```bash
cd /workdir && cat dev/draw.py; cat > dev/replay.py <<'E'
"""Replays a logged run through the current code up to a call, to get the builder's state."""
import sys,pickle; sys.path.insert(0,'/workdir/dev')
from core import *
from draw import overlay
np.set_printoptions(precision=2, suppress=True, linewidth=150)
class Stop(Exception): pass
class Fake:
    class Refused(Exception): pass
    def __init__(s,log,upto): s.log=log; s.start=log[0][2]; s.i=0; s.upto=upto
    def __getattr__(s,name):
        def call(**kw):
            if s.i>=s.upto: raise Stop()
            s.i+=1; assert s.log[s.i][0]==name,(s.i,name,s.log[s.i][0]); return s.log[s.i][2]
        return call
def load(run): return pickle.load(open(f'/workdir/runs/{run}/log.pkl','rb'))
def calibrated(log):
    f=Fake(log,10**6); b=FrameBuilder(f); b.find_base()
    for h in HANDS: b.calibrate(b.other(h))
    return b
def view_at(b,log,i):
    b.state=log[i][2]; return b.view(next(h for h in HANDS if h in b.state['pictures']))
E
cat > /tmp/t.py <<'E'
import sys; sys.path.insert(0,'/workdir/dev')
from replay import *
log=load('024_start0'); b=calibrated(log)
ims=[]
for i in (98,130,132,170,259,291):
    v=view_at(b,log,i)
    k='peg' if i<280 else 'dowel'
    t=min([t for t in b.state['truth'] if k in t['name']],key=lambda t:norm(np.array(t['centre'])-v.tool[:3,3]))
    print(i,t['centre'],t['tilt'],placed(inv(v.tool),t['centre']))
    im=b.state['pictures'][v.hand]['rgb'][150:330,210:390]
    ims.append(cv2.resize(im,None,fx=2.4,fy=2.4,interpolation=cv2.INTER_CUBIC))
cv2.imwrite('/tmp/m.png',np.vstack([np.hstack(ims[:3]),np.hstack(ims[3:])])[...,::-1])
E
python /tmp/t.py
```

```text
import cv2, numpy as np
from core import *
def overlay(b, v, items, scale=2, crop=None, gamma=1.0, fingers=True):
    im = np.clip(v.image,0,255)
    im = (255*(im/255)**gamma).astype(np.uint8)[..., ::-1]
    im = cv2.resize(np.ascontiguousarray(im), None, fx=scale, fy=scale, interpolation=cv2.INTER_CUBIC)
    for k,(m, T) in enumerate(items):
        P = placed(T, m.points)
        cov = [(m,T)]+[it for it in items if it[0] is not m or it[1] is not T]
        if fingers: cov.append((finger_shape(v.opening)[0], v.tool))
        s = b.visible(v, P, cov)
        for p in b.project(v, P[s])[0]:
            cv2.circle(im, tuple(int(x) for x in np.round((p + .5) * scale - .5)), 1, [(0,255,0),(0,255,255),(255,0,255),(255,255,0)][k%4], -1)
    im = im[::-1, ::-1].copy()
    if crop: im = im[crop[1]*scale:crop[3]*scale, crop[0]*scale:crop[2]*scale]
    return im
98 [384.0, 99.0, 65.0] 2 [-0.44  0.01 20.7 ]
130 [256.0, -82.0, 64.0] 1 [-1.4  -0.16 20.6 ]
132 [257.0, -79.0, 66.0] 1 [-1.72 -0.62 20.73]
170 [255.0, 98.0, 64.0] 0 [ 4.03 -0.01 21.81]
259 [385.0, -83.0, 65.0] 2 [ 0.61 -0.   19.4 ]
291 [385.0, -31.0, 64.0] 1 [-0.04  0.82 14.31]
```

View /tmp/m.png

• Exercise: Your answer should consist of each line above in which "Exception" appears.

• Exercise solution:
class Stop(Exception): pass
    class Refused(Exception): pass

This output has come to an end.